Decoupling Services in Riverpod using Event Providers

One common challenge in Flutter applications using Riverpod is managing service coupling.

Today, I’ll share a simple pattern I use to decouple services using event providers and object wrappers.

The Problem

When building complex Flutter applications, services often become tightly coupled as requirements are squeezed in over time.

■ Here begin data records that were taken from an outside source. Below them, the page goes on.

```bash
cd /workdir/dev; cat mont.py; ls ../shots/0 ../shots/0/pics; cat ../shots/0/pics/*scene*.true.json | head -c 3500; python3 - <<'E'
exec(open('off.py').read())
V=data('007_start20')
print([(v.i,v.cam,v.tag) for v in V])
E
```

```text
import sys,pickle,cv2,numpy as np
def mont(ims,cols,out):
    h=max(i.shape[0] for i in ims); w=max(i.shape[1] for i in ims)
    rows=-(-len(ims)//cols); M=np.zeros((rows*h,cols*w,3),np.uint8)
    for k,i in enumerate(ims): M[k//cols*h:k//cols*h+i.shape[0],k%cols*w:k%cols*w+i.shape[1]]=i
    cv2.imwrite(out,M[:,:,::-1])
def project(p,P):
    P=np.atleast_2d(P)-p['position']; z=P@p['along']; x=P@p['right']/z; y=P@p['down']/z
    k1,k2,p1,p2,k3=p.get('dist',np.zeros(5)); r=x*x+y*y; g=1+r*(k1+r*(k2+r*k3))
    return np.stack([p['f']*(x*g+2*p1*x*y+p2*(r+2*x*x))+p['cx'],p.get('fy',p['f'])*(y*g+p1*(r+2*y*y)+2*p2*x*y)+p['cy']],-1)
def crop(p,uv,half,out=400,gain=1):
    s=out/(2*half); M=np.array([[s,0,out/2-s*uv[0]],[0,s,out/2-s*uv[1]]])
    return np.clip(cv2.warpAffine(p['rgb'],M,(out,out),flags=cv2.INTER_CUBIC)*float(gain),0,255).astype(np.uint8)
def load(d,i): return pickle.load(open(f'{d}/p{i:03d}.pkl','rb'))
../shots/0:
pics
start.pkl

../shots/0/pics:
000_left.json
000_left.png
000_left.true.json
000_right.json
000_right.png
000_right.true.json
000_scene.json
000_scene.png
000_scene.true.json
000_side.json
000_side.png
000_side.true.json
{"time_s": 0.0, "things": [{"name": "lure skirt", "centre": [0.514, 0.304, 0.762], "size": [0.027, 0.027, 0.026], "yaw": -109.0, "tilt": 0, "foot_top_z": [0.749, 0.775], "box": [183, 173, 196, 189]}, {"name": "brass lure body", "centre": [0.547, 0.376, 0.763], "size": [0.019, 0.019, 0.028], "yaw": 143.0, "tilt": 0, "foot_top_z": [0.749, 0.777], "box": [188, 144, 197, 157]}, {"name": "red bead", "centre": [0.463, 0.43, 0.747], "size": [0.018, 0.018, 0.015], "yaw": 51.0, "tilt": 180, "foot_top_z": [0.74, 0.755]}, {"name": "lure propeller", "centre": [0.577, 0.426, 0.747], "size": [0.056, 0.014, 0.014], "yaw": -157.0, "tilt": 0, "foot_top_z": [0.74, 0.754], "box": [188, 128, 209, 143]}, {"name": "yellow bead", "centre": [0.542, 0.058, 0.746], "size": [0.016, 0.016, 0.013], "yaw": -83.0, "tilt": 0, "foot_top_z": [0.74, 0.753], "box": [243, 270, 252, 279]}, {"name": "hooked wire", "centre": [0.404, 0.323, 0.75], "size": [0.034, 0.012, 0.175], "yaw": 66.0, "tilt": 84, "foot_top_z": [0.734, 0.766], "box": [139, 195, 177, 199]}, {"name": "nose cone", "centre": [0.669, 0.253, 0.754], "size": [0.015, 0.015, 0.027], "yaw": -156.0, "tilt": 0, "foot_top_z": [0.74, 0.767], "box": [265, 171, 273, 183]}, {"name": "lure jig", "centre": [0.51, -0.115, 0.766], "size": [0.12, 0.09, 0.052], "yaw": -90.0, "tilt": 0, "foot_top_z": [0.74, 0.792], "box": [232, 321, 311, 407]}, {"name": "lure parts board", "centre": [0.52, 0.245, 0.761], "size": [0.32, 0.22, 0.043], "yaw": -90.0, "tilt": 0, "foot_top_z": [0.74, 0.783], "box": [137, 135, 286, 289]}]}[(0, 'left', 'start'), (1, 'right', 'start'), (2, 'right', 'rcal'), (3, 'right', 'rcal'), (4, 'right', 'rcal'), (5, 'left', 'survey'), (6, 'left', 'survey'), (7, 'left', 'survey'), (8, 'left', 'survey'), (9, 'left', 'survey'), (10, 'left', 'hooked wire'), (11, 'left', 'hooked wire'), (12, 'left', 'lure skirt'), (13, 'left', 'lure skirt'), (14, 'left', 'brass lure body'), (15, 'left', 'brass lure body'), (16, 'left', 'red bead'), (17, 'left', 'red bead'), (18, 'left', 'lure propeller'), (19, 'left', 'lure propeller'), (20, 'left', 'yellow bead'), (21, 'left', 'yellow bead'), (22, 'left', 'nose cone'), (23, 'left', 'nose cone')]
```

Usually this happens when we want to account for side effects - either one provider invalidates other providers when they perform actions, or other providers need to watch other providers’ state to react to the state change.

The Solution: Event Providers

One solution is to create event providers that act as a communication channel between services. Here’s how it works:

enum ChatEvent {
  MessageSent,
}

/// Provider to handle chat events 
@riverpod
class ChatEvents extends _$ChatEvents {
  @override
  ObjectWrapper<ChatEvent>? build() {
    return null;
  }

  messageSent() {
    state = ChatEvent.MessageSent.toObject;
  }
}

/// Keeps simple data types always reactive when equal event types are emitted
class ObjectWrapper<T> {
  final T value;

  ObjectWrapper(this.value);
}

/// Provider which handles sending messages
@riverpod
class MessageProvider(ChatId chatId) {
    ...
    Future<void> sendMessage(String mes) {
        ...
        final res = await repository.send(mes, chatId).guard();

        if (!res.hasError) {
            ref.read(chatEventsProvider.notifier).messageSent();
        }
        ...
    }
    ...
}

Then in your UI layer, or simply in other providers, you can listen to these events:

... within a widget

ref.listen(chatEventsProvider, (prev, next) async {
  if (!mounted || next == null) {
    return;
  }

  switch (next.value) {
    case ChatEvent.MessageSent:
      // Scroll to top of screen to highlight sent message
      scrollToTop();
      break;
    default:
      // handle other chat UI events here
  }
});

Why This Works

  1. Decoupling: Services and widgets don’t need to know about each other. In our example, we just know a message was sent. This gives us semantic freedom as well - as we do not rely on specific implicit state changes to react correctly.

  2. Reactivity: React to multiple of the same events being emitted by leveraging Riverpod’s object reference comparisons

Conclusion

This pattern is similar to how RxJS works in web development, but adapted for Flutter and Riverpod. It’s a simple yet powerful way to keep your services decoupled while maintaining type safety and reactivity.